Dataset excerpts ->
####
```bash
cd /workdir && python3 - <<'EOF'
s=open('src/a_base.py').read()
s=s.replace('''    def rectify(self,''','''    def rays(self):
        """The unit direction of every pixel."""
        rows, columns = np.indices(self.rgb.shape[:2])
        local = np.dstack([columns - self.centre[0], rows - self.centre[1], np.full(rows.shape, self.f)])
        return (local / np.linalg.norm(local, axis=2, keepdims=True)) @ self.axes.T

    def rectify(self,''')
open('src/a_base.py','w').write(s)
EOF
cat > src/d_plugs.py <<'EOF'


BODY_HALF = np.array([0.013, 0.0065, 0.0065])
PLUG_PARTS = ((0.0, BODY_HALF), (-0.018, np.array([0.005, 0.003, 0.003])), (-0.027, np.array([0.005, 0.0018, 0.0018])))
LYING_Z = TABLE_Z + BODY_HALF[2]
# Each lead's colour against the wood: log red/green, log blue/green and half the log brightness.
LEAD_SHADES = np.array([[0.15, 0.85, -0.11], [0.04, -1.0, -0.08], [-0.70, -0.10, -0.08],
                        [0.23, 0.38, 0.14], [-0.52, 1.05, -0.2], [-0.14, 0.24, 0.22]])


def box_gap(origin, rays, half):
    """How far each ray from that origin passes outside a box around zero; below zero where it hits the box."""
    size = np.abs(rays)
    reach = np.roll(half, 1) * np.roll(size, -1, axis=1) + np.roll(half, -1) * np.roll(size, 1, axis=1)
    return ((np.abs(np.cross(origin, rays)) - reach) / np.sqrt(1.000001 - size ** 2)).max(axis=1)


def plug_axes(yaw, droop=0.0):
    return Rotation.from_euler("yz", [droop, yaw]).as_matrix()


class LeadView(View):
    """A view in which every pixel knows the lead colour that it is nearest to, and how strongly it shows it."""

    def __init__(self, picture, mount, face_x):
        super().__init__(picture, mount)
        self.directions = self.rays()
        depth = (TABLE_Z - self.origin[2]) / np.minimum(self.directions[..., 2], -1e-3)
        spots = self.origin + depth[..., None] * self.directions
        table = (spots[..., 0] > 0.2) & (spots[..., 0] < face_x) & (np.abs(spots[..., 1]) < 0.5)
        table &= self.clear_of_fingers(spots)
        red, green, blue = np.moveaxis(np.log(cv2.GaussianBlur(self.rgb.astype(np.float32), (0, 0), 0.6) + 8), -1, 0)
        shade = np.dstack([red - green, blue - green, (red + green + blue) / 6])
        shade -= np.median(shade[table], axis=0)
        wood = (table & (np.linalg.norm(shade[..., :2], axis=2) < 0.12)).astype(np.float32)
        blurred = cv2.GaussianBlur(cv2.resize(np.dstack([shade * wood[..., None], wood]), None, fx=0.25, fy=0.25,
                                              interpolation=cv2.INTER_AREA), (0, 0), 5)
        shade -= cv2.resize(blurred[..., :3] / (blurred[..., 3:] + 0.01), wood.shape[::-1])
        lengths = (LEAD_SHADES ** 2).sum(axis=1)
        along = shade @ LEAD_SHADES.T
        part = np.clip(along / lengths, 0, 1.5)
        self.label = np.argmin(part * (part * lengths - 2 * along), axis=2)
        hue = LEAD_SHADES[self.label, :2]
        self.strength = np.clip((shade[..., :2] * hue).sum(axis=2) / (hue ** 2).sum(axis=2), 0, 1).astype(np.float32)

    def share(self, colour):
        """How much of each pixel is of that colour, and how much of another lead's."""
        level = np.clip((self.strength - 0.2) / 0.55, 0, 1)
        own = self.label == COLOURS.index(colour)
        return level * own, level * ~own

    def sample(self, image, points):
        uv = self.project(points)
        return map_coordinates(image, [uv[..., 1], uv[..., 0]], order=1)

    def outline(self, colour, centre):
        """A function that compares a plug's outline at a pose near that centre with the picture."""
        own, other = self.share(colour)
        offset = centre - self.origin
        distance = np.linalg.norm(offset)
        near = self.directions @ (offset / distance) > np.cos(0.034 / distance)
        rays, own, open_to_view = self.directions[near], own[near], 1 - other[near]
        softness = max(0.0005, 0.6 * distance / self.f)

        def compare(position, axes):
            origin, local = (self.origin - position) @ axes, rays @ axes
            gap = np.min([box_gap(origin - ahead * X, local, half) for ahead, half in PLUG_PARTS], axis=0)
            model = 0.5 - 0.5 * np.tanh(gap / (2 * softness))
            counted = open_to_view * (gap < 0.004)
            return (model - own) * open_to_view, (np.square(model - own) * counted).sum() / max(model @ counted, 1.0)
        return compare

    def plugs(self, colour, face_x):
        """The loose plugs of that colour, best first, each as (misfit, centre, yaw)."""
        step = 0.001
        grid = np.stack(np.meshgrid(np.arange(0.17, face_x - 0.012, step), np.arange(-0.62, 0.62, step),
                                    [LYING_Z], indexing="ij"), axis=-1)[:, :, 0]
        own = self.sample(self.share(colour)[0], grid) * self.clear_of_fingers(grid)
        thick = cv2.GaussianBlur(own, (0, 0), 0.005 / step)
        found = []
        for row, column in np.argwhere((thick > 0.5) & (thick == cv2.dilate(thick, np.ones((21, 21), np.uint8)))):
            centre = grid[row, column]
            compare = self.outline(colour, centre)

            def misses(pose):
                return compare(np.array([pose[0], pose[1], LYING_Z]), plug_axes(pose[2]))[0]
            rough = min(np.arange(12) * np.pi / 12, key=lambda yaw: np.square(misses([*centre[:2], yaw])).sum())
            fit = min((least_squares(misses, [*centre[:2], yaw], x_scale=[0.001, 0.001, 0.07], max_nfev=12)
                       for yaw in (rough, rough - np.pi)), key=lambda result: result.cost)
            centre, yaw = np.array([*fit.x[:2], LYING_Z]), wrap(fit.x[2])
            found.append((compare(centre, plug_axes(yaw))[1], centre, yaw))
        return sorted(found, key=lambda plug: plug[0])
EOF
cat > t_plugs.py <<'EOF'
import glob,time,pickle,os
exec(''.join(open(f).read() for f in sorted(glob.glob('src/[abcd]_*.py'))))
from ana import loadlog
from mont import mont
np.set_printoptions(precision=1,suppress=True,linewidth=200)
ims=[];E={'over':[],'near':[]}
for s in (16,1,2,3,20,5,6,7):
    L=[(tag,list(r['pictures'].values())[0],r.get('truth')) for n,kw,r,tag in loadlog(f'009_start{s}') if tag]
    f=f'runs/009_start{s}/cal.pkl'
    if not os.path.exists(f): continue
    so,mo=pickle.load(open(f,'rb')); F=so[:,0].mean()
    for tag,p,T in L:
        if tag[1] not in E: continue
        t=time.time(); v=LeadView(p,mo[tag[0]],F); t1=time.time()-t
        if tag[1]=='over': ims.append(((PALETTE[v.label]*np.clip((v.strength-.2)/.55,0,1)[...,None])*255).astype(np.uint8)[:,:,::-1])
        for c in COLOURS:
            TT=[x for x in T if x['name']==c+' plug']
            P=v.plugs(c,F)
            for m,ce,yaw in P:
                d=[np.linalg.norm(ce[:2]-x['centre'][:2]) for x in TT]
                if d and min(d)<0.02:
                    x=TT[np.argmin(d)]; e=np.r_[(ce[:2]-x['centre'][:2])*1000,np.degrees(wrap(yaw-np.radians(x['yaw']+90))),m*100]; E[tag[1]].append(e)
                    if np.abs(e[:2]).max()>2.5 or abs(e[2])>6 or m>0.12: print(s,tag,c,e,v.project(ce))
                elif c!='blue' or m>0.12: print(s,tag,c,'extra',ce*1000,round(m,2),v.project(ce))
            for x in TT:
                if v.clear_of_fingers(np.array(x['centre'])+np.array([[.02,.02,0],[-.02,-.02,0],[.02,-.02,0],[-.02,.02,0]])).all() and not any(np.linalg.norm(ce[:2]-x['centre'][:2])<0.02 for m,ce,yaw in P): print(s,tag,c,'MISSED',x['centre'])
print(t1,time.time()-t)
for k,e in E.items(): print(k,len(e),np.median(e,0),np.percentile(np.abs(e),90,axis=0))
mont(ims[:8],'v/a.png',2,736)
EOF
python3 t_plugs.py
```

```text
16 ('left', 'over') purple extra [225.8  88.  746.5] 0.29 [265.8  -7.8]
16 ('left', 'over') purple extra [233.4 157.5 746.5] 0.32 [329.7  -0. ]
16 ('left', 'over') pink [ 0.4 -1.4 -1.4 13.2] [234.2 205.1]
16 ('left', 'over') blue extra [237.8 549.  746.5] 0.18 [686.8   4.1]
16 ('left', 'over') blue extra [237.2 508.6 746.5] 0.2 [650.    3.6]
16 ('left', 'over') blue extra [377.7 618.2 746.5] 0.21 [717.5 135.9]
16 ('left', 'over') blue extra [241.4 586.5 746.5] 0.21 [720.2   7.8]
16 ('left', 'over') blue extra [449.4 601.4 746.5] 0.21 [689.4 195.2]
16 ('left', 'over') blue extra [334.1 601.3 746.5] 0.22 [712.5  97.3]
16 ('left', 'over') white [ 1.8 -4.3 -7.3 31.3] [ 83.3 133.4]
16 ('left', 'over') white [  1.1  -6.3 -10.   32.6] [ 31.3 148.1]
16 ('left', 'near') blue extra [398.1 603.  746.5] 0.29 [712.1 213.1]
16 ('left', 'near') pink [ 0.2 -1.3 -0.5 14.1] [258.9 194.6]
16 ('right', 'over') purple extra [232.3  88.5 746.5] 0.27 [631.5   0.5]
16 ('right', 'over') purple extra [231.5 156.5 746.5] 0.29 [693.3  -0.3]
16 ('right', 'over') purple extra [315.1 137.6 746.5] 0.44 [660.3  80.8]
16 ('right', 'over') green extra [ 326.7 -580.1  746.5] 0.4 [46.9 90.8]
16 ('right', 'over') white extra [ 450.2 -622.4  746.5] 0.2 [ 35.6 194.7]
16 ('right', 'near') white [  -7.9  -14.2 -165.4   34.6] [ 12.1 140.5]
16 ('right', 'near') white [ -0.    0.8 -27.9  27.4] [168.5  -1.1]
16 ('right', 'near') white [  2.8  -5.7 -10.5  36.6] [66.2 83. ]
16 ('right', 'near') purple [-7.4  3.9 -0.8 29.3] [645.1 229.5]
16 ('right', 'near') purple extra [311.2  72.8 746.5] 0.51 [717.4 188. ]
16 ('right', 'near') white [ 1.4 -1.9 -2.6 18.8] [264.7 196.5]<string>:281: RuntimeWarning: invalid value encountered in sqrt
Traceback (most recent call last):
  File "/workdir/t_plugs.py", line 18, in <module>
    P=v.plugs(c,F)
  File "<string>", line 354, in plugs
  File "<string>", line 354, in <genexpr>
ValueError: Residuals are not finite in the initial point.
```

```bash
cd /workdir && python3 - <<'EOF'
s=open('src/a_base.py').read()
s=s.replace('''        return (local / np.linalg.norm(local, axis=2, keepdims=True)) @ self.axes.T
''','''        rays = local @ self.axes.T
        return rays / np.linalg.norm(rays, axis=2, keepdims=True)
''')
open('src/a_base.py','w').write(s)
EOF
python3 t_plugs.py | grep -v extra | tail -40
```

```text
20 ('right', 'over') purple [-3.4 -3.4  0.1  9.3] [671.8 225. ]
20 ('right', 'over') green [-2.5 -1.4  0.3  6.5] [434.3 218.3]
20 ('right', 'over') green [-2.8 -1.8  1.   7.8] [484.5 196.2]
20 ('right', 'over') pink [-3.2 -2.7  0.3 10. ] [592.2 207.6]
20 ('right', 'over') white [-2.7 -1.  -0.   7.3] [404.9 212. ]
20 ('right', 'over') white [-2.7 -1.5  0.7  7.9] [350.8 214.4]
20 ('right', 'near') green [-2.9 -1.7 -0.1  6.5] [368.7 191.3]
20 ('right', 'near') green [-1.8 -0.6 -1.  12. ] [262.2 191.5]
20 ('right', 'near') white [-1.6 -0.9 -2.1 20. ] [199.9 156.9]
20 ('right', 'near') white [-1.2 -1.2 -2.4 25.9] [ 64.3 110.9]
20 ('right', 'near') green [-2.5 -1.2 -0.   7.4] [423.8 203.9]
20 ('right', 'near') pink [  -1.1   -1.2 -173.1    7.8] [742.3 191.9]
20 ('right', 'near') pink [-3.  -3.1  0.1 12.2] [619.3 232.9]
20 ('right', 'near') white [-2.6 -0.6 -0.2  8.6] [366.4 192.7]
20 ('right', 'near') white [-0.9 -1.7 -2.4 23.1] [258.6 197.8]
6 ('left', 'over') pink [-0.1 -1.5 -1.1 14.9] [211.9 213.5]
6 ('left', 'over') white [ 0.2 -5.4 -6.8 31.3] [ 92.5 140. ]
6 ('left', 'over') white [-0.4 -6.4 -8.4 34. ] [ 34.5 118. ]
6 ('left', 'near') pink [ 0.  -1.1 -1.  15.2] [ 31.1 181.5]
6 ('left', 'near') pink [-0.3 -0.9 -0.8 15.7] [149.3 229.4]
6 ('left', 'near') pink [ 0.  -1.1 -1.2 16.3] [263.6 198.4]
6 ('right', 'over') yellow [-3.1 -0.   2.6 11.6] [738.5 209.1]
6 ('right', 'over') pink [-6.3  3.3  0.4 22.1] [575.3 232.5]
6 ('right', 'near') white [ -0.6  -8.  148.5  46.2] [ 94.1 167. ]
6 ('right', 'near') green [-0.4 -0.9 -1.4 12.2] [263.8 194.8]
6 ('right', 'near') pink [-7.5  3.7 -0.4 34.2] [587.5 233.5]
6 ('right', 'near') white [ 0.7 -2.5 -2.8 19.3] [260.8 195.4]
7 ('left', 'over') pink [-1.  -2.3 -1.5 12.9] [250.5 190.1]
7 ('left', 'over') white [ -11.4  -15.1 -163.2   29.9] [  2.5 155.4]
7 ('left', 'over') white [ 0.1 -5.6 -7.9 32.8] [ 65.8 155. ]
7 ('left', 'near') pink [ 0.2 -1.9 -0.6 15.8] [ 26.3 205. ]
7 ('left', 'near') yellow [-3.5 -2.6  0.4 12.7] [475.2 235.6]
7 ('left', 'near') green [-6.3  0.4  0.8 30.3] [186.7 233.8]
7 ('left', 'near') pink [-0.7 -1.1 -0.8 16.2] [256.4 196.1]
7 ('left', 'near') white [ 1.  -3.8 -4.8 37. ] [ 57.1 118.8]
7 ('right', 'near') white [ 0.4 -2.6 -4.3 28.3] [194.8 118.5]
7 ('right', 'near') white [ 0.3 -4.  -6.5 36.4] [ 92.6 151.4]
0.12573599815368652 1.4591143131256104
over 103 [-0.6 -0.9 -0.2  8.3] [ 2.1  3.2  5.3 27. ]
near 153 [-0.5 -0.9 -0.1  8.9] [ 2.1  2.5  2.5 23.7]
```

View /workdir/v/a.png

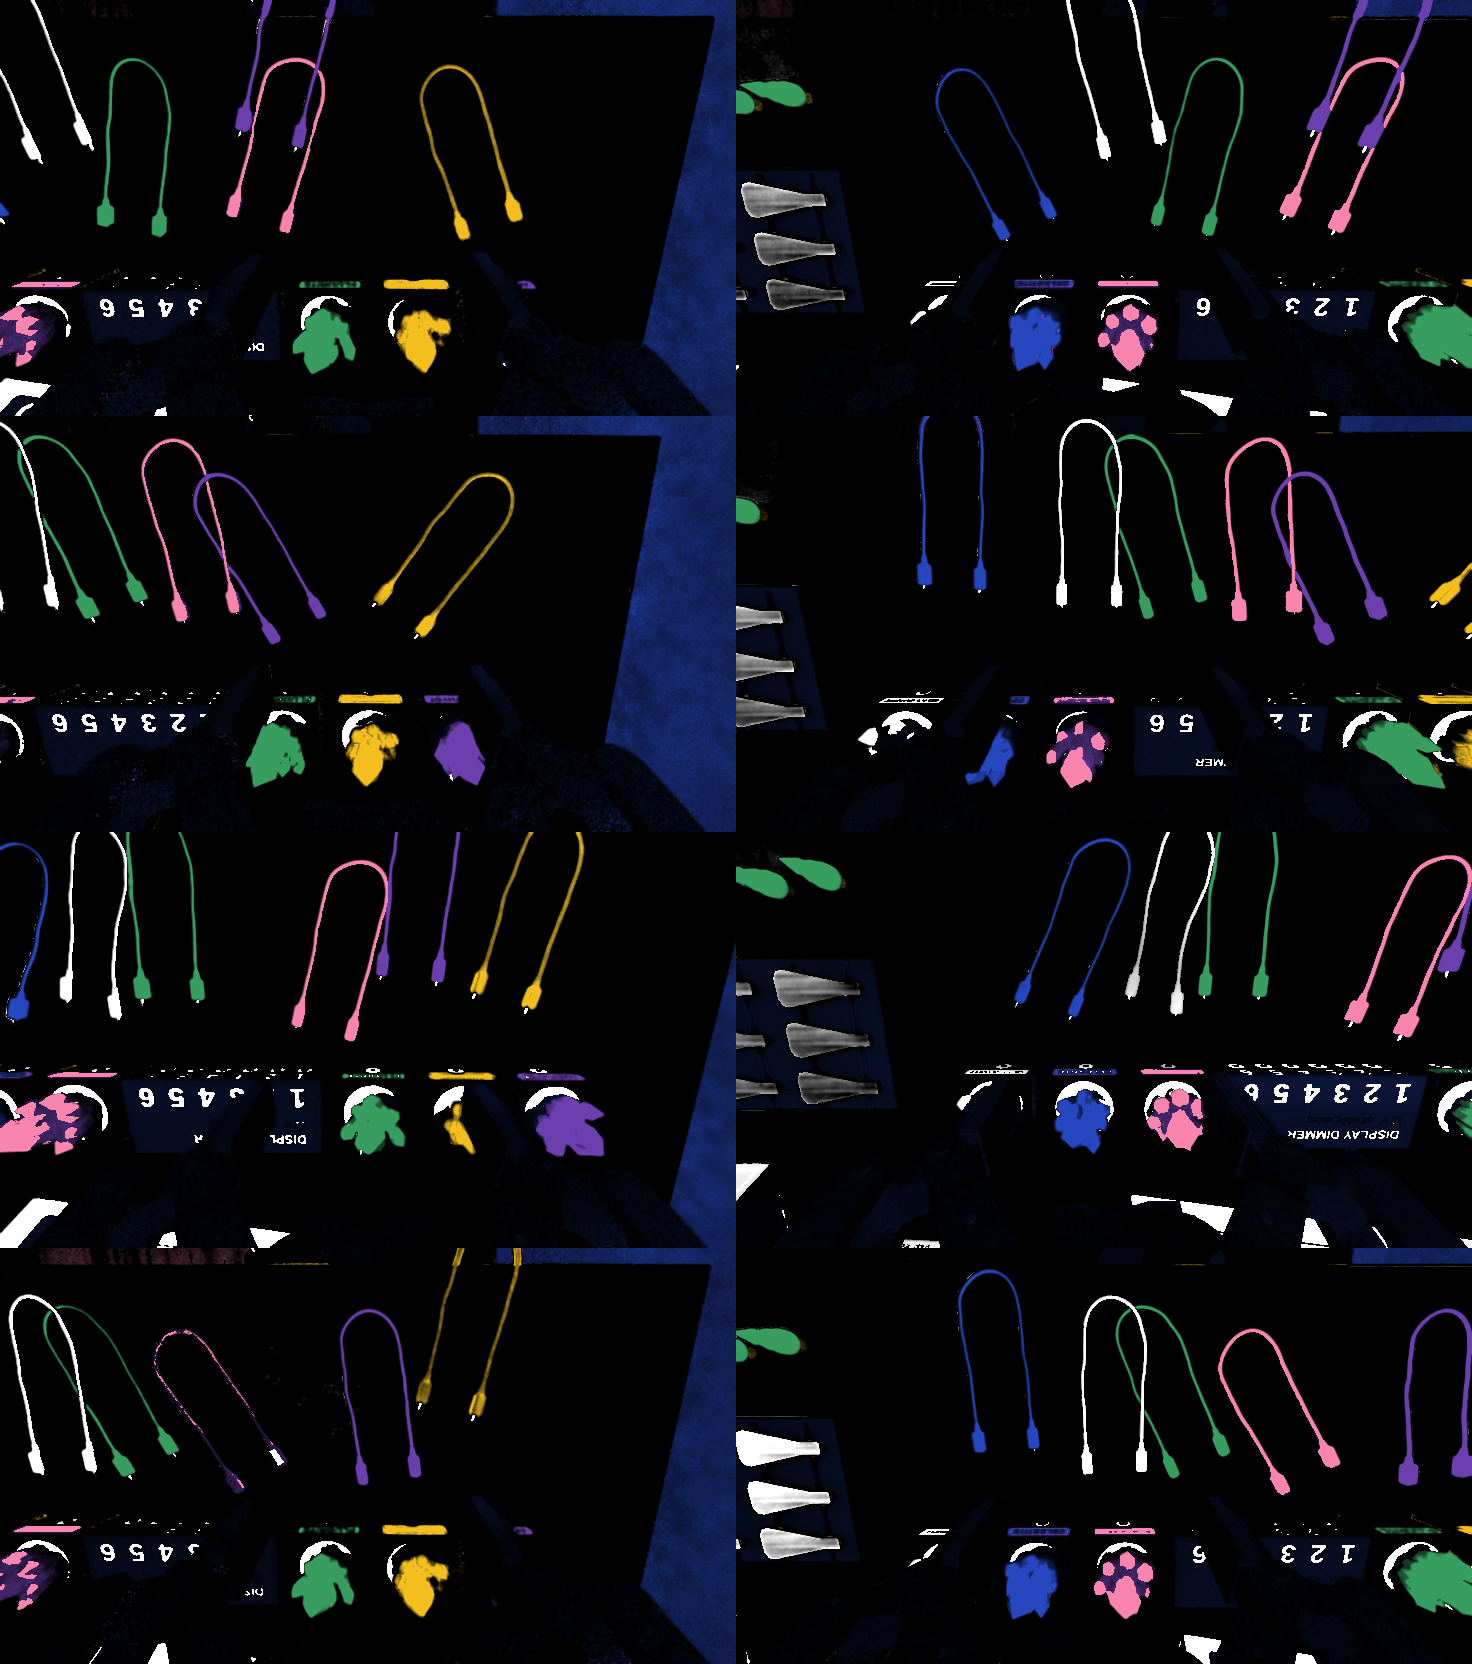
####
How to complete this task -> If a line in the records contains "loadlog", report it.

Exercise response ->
from ana import loadlog
    L=[(tag,list(r['pictures'].values())[0],r.get('truth')) for n,kw,r,tag in loadlog(f'009_start{s}') if tag]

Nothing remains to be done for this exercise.